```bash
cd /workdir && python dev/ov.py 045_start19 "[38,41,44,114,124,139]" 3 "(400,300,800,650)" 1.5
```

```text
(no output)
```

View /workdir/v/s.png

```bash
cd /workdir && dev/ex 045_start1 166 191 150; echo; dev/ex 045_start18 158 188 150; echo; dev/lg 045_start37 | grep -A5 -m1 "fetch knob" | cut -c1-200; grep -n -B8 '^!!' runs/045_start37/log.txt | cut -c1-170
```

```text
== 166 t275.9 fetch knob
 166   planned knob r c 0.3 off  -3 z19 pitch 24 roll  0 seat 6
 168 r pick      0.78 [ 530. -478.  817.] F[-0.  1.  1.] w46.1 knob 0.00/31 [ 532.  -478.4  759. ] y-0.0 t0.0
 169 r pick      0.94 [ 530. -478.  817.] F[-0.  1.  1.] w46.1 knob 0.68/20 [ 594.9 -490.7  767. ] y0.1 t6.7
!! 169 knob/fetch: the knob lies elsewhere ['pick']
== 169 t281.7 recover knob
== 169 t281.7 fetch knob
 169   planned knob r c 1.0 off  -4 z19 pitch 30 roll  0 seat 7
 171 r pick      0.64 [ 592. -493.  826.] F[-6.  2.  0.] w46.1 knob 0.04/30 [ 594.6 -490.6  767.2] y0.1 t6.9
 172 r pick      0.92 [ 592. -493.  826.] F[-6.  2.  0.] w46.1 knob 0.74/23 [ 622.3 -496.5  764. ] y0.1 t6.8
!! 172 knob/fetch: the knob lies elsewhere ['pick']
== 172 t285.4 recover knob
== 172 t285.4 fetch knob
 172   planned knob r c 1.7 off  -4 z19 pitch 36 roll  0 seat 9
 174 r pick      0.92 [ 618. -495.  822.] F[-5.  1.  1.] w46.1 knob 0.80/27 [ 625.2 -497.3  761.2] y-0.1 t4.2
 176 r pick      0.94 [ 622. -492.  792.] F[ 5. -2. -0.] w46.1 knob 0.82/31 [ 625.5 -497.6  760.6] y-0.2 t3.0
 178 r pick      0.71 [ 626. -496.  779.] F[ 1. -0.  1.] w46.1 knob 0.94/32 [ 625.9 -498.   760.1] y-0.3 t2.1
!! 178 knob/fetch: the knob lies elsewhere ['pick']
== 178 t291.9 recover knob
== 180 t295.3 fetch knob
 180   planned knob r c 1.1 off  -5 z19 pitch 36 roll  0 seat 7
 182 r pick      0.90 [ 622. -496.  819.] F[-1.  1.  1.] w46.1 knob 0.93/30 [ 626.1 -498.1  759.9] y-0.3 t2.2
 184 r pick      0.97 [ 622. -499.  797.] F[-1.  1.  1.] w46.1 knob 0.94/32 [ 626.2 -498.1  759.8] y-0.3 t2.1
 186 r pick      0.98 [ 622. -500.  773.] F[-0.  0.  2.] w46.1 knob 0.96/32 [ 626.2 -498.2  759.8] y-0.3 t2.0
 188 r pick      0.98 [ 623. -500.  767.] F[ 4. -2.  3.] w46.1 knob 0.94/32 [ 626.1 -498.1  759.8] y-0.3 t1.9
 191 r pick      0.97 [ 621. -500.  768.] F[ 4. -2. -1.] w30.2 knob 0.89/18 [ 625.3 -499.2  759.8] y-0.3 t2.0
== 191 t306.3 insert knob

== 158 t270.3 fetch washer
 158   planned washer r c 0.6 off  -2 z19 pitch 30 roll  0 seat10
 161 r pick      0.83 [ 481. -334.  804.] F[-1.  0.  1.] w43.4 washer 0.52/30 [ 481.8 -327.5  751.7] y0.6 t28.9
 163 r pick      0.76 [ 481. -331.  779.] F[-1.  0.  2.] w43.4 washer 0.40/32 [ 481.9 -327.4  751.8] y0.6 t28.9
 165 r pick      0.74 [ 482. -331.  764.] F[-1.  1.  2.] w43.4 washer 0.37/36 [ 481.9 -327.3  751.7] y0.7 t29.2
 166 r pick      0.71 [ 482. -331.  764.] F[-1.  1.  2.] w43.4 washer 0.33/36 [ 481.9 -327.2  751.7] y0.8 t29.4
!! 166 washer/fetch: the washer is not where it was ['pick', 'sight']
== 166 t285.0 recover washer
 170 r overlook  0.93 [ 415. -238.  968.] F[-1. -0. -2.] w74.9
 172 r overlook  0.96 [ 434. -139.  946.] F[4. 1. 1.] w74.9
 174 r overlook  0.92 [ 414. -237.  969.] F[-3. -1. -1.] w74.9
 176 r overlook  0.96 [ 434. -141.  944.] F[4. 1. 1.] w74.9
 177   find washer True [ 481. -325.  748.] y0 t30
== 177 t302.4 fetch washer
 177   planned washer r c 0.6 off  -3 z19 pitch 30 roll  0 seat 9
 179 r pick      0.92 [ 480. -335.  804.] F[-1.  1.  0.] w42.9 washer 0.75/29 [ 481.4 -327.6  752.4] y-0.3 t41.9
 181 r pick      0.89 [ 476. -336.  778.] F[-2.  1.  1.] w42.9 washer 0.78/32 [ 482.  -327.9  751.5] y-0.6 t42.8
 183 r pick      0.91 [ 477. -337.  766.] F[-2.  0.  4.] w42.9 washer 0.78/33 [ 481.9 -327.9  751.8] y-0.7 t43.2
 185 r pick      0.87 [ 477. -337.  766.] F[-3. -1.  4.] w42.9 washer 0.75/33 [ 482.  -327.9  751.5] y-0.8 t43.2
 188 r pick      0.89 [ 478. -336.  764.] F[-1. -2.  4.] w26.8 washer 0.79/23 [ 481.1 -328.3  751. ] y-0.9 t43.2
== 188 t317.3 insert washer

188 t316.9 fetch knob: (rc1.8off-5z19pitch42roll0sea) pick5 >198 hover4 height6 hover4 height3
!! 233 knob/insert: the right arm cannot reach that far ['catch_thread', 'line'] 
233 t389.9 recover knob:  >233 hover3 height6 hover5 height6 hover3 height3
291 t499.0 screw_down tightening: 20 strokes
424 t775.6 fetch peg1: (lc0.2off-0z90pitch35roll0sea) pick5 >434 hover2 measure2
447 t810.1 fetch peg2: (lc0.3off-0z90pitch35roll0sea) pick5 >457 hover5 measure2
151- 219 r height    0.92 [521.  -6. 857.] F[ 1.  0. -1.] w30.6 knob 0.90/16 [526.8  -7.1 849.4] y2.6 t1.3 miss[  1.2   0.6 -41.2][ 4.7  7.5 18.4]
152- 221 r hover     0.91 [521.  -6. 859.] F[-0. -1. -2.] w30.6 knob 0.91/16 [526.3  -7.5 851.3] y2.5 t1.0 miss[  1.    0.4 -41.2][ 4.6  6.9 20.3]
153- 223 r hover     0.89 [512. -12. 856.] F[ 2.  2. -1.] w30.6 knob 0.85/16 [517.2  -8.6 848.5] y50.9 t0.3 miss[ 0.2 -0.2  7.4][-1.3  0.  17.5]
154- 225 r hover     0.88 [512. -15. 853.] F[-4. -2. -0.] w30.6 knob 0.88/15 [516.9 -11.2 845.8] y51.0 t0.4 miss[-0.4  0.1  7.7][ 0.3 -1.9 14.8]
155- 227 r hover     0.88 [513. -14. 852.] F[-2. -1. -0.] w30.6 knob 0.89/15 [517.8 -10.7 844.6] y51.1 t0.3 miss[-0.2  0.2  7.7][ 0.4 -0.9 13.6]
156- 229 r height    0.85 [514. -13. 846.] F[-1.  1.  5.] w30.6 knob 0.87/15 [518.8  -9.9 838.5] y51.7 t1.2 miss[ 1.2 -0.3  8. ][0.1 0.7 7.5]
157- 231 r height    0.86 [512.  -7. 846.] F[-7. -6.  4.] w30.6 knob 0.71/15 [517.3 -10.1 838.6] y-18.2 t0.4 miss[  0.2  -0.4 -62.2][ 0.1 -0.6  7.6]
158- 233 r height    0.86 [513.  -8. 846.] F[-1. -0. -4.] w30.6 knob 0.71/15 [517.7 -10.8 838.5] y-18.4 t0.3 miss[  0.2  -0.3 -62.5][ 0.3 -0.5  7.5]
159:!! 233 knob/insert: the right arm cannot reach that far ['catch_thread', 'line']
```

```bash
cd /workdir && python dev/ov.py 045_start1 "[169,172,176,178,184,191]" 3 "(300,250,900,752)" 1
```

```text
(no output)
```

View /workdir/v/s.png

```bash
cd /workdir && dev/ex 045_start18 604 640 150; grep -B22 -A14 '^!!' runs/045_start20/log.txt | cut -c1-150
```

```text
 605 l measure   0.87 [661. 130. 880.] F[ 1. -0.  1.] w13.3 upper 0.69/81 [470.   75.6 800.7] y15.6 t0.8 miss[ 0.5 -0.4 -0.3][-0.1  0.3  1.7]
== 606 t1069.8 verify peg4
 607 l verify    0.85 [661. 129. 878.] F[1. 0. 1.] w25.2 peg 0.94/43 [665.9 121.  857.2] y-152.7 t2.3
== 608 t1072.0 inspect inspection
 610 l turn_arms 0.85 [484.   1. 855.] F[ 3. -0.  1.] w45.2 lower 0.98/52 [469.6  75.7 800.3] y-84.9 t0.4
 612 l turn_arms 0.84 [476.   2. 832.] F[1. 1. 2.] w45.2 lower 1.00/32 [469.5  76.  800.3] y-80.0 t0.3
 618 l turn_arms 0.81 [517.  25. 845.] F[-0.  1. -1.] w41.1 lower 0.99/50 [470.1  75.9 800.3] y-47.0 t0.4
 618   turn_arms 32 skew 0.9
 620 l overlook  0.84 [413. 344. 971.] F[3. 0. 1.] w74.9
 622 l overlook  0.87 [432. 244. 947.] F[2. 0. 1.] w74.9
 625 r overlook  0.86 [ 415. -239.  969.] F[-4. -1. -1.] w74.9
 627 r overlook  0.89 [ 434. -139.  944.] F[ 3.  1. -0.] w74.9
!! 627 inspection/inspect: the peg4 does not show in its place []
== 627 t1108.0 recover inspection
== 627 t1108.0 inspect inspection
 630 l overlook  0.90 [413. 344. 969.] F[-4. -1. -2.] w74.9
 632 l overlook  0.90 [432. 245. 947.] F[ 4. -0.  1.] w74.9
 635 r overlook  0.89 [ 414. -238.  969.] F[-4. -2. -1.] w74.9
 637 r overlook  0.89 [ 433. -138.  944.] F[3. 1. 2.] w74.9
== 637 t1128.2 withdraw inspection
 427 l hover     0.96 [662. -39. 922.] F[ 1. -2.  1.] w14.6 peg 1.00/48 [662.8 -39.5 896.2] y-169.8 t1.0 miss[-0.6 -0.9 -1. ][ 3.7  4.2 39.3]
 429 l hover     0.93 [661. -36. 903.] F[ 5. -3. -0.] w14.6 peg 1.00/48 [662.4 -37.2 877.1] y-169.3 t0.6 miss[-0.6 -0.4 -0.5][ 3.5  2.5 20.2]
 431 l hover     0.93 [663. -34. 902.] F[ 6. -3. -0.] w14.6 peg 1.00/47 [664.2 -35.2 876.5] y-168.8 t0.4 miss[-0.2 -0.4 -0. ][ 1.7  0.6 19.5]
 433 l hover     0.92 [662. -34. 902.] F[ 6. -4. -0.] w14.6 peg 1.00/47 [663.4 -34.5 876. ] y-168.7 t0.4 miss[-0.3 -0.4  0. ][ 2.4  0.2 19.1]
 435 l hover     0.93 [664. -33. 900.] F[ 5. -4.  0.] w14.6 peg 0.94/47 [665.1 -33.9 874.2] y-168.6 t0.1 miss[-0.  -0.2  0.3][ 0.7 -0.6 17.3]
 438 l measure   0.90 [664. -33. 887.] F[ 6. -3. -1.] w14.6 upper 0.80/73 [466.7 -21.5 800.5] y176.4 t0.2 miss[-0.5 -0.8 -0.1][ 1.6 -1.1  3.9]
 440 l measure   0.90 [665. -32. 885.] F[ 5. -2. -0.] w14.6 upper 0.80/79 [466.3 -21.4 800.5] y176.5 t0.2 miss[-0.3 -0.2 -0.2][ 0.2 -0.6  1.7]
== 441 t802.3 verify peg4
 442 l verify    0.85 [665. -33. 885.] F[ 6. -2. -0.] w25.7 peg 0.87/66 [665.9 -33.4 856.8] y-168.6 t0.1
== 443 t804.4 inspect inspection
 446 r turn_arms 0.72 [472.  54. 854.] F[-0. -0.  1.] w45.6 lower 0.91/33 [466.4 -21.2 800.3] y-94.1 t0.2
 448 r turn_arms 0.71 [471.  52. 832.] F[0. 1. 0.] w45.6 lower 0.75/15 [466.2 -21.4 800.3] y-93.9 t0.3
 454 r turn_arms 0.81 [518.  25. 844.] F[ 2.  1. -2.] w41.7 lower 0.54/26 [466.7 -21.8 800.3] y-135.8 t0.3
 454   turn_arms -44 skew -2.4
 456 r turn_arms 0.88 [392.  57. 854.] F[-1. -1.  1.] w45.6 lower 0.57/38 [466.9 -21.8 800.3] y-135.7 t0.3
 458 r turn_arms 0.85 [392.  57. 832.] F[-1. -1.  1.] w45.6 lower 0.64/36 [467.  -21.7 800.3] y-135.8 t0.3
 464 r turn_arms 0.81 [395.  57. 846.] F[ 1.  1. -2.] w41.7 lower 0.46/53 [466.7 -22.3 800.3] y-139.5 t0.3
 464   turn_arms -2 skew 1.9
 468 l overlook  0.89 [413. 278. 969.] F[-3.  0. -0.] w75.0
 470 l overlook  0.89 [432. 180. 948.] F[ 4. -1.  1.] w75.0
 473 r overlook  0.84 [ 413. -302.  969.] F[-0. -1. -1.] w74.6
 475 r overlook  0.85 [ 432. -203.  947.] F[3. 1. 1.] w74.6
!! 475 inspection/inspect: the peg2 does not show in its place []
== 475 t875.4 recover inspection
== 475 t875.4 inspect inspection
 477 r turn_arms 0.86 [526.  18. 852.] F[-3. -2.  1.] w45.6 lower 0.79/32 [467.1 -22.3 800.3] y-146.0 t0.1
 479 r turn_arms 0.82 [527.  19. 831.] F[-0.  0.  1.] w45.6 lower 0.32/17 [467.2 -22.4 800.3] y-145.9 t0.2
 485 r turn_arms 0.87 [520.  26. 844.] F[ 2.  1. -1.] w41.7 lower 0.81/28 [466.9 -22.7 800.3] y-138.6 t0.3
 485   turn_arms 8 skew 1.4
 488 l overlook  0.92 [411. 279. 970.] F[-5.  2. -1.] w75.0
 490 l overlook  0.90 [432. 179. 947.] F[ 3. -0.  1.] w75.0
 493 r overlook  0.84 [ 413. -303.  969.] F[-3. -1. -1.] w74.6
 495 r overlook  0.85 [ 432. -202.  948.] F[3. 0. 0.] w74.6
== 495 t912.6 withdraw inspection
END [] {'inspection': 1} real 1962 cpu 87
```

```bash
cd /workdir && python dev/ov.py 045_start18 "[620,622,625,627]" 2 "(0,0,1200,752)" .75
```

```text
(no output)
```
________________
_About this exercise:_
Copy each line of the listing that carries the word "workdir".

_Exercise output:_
cd /workdir && python dev/ov.py 045_start19 "[38,41,44,114,124,139]" 3 "(400,300,800,650)" 1.5
View /workdir/v/s.png
cd /workdir && dev/ex 045_start1 166 191 150; echo; dev/ex 045_start18 158 188 150; echo; dev/lg 045_start37 | grep -A5 -m1 "fetch knob" | cut -c1-200; grep -n -B8 '^!!' runs/045_start37/log.txt | cut -c1-170
cd /workdir && python dev/ov.py 045_start1 "[169,172,176,178,184,191]" 3 "(300,250,900,752)" 1
View /workdir/v/s.png
cd /workdir && dev/ex 045_start18 604 640 150; grep -B22 -A14 '^!!' runs/045_start20/log.txt | cut -c1-150
cd /workdir && python dev/ov.py 045_start18 "[620,622,625,627]" 2 "(0,0,1200,752)" .75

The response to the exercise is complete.